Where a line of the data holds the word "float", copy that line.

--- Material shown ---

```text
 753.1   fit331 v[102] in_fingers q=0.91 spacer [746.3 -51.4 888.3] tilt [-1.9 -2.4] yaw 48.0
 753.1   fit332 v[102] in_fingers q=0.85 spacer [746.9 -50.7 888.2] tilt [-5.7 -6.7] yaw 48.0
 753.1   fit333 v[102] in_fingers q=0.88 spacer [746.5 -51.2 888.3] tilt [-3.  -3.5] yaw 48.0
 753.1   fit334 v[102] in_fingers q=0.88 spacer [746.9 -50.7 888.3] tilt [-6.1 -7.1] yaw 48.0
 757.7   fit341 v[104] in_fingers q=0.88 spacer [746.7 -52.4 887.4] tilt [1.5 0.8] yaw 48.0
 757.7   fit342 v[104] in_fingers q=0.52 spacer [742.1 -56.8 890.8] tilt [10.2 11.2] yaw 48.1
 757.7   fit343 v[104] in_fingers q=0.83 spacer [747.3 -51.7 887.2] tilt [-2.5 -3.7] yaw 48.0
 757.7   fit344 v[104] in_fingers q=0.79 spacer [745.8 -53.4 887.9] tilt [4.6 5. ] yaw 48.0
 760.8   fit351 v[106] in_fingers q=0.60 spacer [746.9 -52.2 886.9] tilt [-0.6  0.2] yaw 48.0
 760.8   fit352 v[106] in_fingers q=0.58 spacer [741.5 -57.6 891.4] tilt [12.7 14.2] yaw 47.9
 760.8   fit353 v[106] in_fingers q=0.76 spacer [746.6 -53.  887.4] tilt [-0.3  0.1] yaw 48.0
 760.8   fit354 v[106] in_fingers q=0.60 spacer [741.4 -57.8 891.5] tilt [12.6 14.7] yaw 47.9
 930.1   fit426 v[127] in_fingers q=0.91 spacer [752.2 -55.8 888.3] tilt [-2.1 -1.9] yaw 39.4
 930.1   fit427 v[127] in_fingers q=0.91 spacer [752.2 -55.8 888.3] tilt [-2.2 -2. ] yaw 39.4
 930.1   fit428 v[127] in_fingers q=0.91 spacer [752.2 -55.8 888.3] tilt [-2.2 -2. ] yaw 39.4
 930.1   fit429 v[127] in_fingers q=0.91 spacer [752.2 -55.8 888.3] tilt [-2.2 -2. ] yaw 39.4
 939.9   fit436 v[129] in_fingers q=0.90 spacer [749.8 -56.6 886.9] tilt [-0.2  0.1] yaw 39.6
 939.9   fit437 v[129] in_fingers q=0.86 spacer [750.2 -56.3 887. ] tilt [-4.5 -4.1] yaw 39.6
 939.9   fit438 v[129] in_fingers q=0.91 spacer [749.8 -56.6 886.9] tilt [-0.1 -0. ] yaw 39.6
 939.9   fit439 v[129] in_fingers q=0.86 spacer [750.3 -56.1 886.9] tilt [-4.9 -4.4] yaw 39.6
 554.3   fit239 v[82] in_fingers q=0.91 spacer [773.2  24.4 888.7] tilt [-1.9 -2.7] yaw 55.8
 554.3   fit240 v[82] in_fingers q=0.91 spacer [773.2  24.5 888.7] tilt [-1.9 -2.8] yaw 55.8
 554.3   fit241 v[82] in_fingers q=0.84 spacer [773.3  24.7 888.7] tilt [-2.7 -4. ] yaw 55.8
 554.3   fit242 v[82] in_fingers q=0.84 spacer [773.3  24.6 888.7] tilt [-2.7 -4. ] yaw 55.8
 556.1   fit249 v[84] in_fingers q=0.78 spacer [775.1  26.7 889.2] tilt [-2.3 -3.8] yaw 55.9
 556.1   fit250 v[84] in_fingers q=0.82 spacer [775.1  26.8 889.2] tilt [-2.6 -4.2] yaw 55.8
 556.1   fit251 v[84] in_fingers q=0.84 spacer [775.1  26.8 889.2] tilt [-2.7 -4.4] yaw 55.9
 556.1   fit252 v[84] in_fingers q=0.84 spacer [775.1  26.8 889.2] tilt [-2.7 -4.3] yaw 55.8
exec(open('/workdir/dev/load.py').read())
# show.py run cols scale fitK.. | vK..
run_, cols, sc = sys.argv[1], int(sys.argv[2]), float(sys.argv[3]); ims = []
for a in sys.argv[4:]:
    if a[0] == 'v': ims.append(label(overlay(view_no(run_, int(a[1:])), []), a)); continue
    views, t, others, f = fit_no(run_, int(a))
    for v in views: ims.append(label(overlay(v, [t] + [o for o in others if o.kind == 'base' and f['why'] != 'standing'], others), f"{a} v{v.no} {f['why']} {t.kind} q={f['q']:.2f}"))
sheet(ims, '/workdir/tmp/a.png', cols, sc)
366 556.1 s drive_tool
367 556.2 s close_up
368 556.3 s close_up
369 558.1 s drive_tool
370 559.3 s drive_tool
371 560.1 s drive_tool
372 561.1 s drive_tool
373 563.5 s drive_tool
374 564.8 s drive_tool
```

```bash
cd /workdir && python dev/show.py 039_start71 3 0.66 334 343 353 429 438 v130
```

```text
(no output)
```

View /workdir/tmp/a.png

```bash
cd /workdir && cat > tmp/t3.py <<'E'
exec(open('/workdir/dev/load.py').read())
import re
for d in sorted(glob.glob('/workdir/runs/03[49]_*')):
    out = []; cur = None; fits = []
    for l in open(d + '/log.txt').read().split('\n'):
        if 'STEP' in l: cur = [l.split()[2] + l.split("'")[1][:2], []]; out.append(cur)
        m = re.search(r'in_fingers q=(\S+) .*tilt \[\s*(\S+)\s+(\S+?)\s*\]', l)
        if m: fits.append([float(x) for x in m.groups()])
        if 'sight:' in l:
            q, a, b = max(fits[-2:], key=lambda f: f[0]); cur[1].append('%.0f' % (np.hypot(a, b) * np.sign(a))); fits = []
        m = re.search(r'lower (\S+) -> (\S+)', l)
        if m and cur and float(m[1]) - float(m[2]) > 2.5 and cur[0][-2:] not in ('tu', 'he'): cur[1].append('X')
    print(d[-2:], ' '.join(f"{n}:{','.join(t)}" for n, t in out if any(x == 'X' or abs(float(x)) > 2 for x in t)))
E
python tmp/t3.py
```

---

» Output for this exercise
run_, cols, sc = sys.argv[1], int(sys.argv[2]), float(sys.argv[3]); ims = []
        if m: fits.append([float(x) for x in m.groups()])
        if m and cur and float(m[1]) - float(m[2]) > 2.5 and cur[0][-2:] not in ('tu', 'he'): cur[1].append('X')
    print(d[-2:], ' '.join(f"{n}:{','.join(t)}" for n, t in out if any(x == 'X' or abs(float(x)) > 2 for x in t)))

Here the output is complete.